Дородных шагнул к Макару, снисходительно положил ему руку на плечо:
— Ладно, что-нибудь того… придумаем… Но и ты мою доброту помни…
Макар бежал домой, не чуя под собой ног. Дашка спасена! Три километра от Болотного до Карасевки показались ему непомерно длинными: так хотелось ему поскорее сообщить доброе известие!
Бежал — пар горячий изо рта — и нашептывал сам себе:
«Дашке надо запретить выходить на улицу, чтобы не мозолила глаза, — раз. Не пускать ее с нынешнего дня на гулянки — два. Приду, скажу, чтобы Маруська нажарила картошки, — три. Потом позову двоюродного брата Родиона, и мы на радостях выпьем — четыре…»
Но вот наконец показались первые хаты Карасевки, и Макар сбился со счета.
Даша уже не раз плакала от радости: она остается дома!
Но через пять минут принималась плакать по Катьке Горбачевой, своей верной подружке. Отец с матерью даже проводить Катьку не разрешили. По деревне они пустили слух, будто на Дашу обрушилась какая-то болезнь: жар у нее, сыпь, потому-де Дородных пощадил ее. Даша и впрямь лежала в постели, и впрямь иногда ощущала жар. Но это, чувствовала она, скорее всего от переживаний. Почему-то думала: Катька не верит слухам о ее болезни. «Откупились, — поди, осуждает меня теперь. — Откупилась и знаться не хочет. Даже попрощаться не вышла…»
И Даша снова плакала в подушку…
С того времени минуло уже более года.
«Нехорошо я поступила, нехорошо, — в сотый, если не в тысячный раз укоряла себя Даша. — Надо было показать свой характер, не идти на поводу у отца и матери. Надо было хоть проводить Катьку. А если бы кто спросил тогда: почему меня не угоняют?..»

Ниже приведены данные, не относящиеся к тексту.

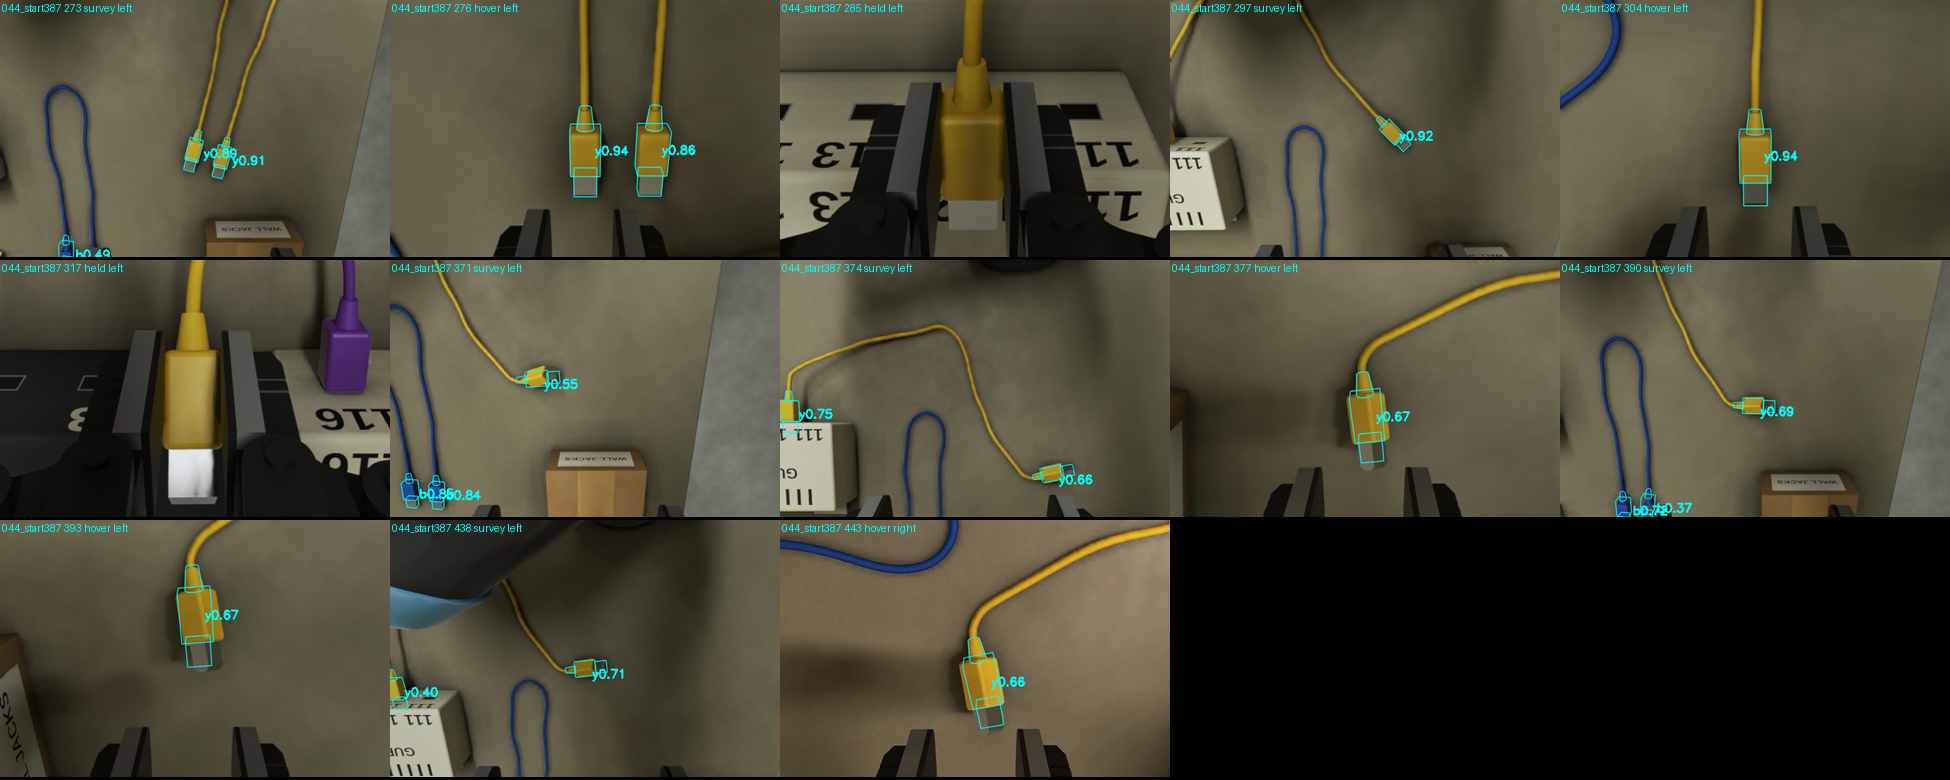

— А я ведь изменщица, теть Фрось, — подала голос Даша. Они в это время спускались в овражек, и идти стало легче.
— Ты про что, милая?
— Да все про Катьку. Изменила я нашей с ней дружбе.
— Что провожать не пошла?
— И это. Надо было не бросать ее — я это поняла. Каково ей там одной? Что она теперь про меня думает?
— А что думать? — усмехнулась Фрося. — Должна ведь она понимать: всякому своя судьба… И правильно ты сделала, что дома отсиделась тогда. Сплетен было меньше…
Фрося разговорилась:
— Ты, милая, не будь такой совестливой. Совестливым трудно жить, по себе знаю, Все-то боялась, как бы про меня люди плохого слова не сказали, не щадила сроду себя. За Егора вышла — и совсем себя доконала. Я ить забыла, когда последний раз спала да ела вволю. Все — детям, Ольге. Ради них жила. Мне: вон сорок три года, а я вся седая. Морщины вон на лбу — как бороной прошлись. А кто понахальней жил, тот не износился. Тот над нами, совестливыми, посмеивался: дураки-де. Настю Шошину взять: при немцах крутила на все четыре стороны. Загуляет, бывалоча, и день, и другой — так ни про детей, ни про хворую мать не вспомнит. Не говоря уже про мужа — он далеко где-то воюет. Попыталась я ее как-то образумить, она глаза выкатила и матом на меня: «Заткнись! Хорошо тебе вякать, когда Егор дома. А мой, можа, в сырой земле давно лежит. А я еще, — говорит, — молодая». Я, отвечаю, и без Егора бы себя блюла. Смеется: «Посмотрела бы я…» Потом Заплатина приняла, ребенка от него принесла. Сейчас с каким-то офицером путается. Можа, еще одного принесет. И — ничего ей. Хоть… плюй, в глаза, скажет: божья роса… Не переживай, Даша. А то еще и про Дородных скажешь, что его из-за тебя повесили.
Немцы прознали-таки про взятки старосты из Болотного. В назидание другим их прислужникам они довольно круто обошлись с Дородных — вздернули, его. «Это наглость, — негодовал комендант Венцель, — заниматься какими-то поборами, служа одновременно великой Германии. Я бы ему простил самоуправство, если бы он застрелил кого-то. А чтоб какой-то старик наживался — этого я не позволю».
И приказал его повесить.
Нет, за Дородных Даша ни капельки не переживала. Наоборот, когда узнала о его казни, подумала: «Так и надо толстой морде! Совсем зажрался».
За разговором они забыли про Митьку. Даша прислушалась: ни его шагов, ни посапывания за спиной не было слышно, и она обернулась. Митька приотстал метров на тридцать.